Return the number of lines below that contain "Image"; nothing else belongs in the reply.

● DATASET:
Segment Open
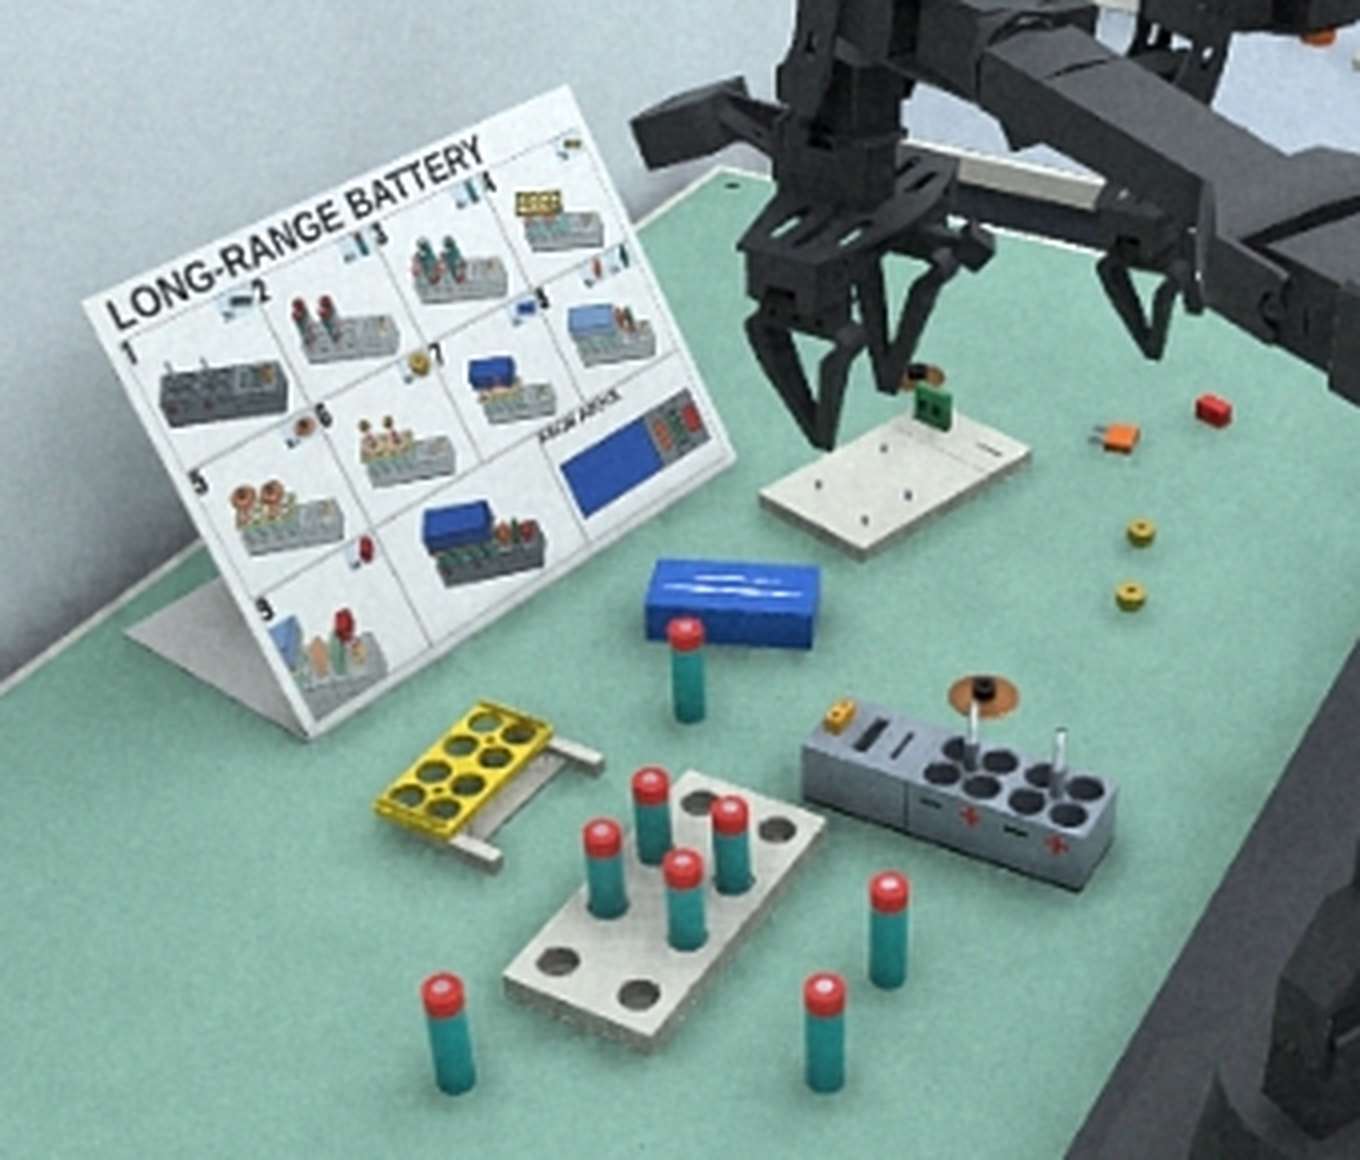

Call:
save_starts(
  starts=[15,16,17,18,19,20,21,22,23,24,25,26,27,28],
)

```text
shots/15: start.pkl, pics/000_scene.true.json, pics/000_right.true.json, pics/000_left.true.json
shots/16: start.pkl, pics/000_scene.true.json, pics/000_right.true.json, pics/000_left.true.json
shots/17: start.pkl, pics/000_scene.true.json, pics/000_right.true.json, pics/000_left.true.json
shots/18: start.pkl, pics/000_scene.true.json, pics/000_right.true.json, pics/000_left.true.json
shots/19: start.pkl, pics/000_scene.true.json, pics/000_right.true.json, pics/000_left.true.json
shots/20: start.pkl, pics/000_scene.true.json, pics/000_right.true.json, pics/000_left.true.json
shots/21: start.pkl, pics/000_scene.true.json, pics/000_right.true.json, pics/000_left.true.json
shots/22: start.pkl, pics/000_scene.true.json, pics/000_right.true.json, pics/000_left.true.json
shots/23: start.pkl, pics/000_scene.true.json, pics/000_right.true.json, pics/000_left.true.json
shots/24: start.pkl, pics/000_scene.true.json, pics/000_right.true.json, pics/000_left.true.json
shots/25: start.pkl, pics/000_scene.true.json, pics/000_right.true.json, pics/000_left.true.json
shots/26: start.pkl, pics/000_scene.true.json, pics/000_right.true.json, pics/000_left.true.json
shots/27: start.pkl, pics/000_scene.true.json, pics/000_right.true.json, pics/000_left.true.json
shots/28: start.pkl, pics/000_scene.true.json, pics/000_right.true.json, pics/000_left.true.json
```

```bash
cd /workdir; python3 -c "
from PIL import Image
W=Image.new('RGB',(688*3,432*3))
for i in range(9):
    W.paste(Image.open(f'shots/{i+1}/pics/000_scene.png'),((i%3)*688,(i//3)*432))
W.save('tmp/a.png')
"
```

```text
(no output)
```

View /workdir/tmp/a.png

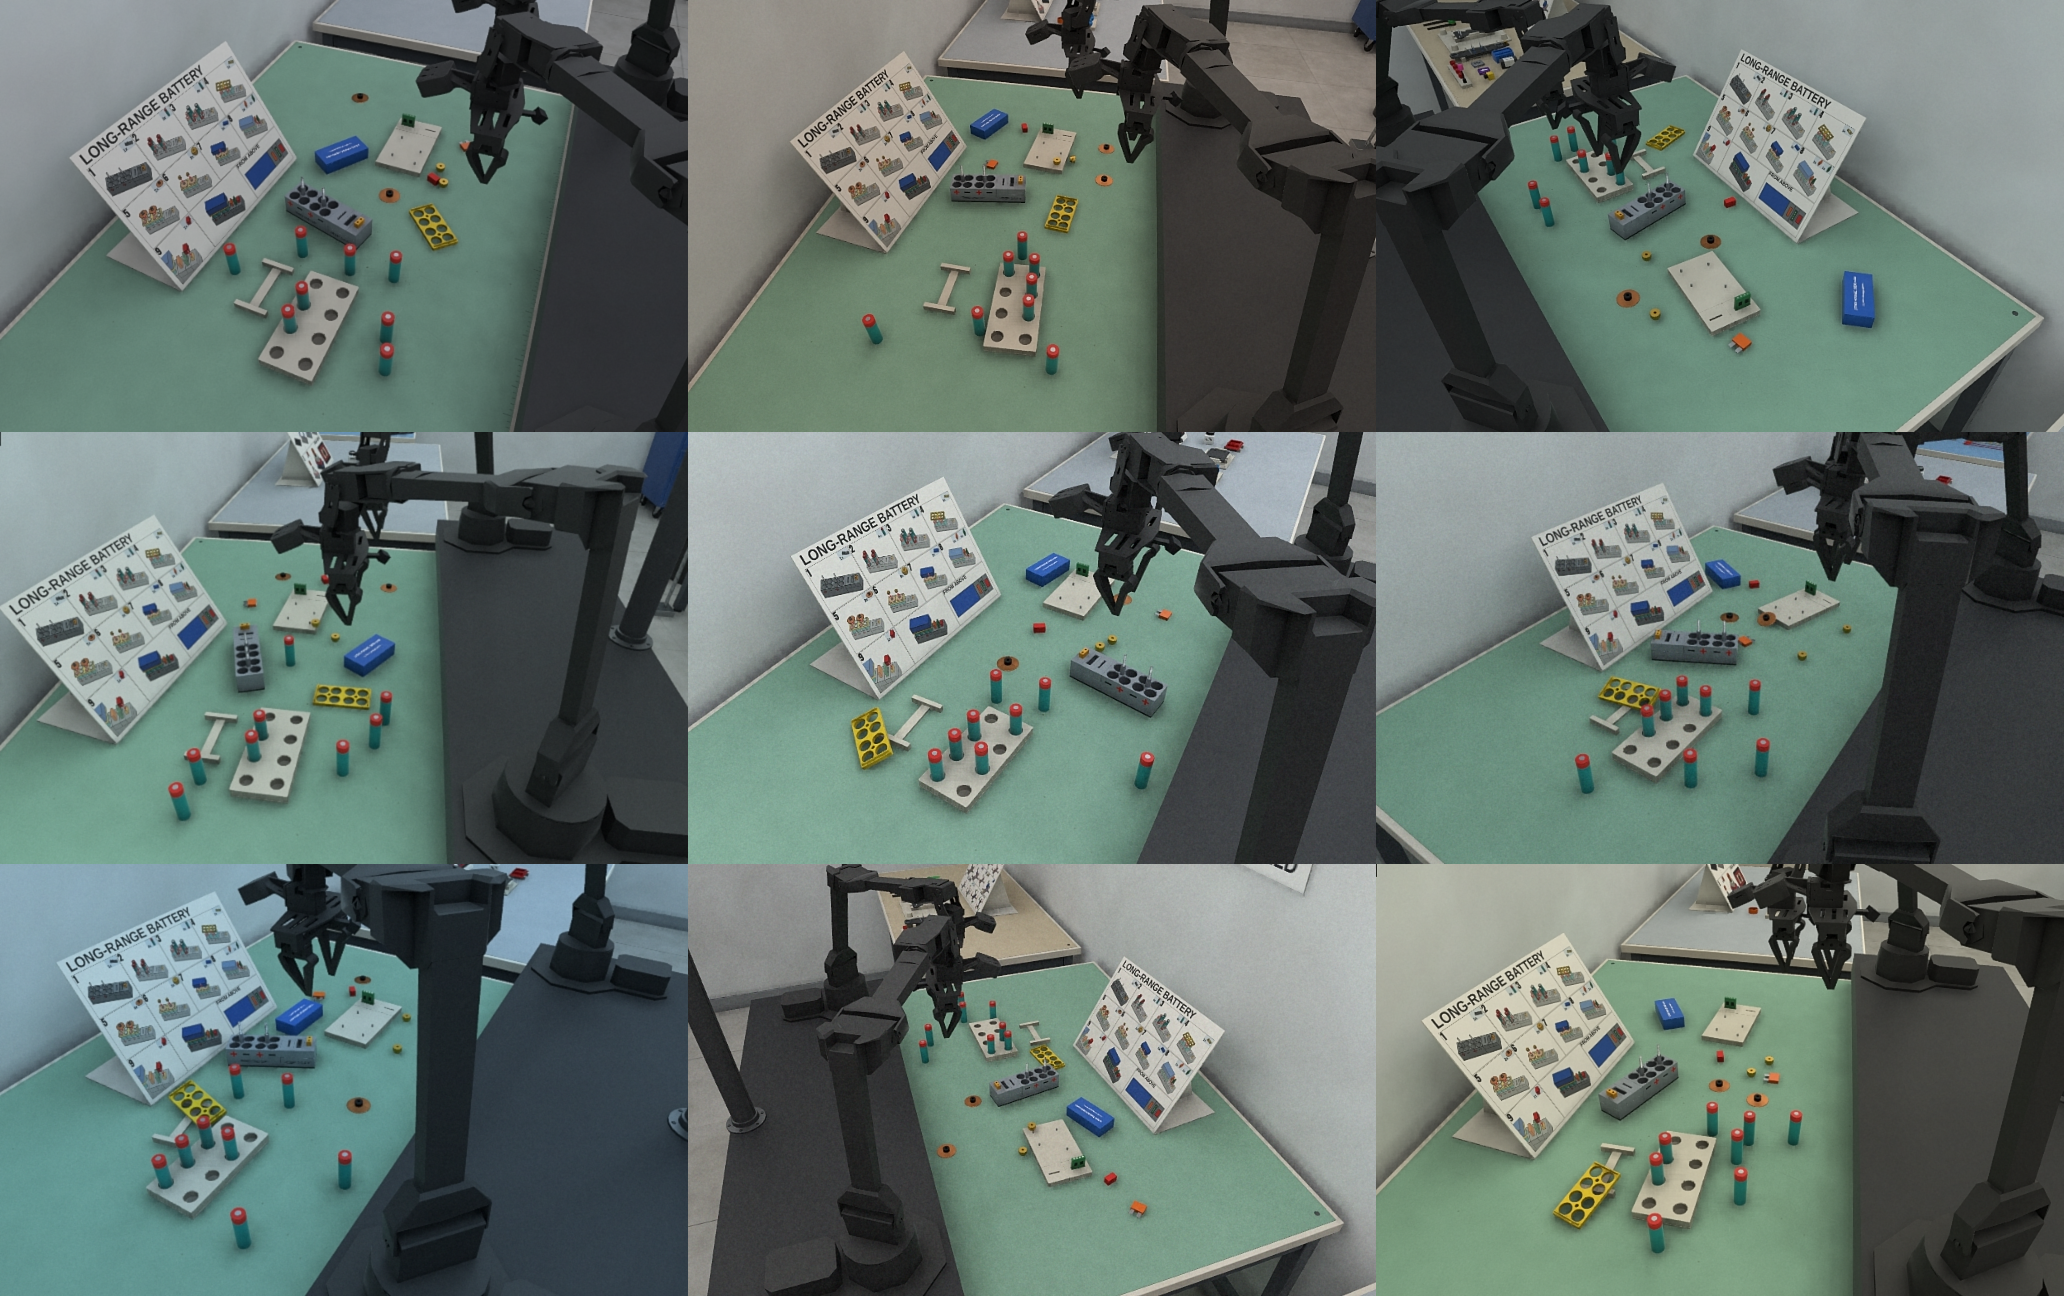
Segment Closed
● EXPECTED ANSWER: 3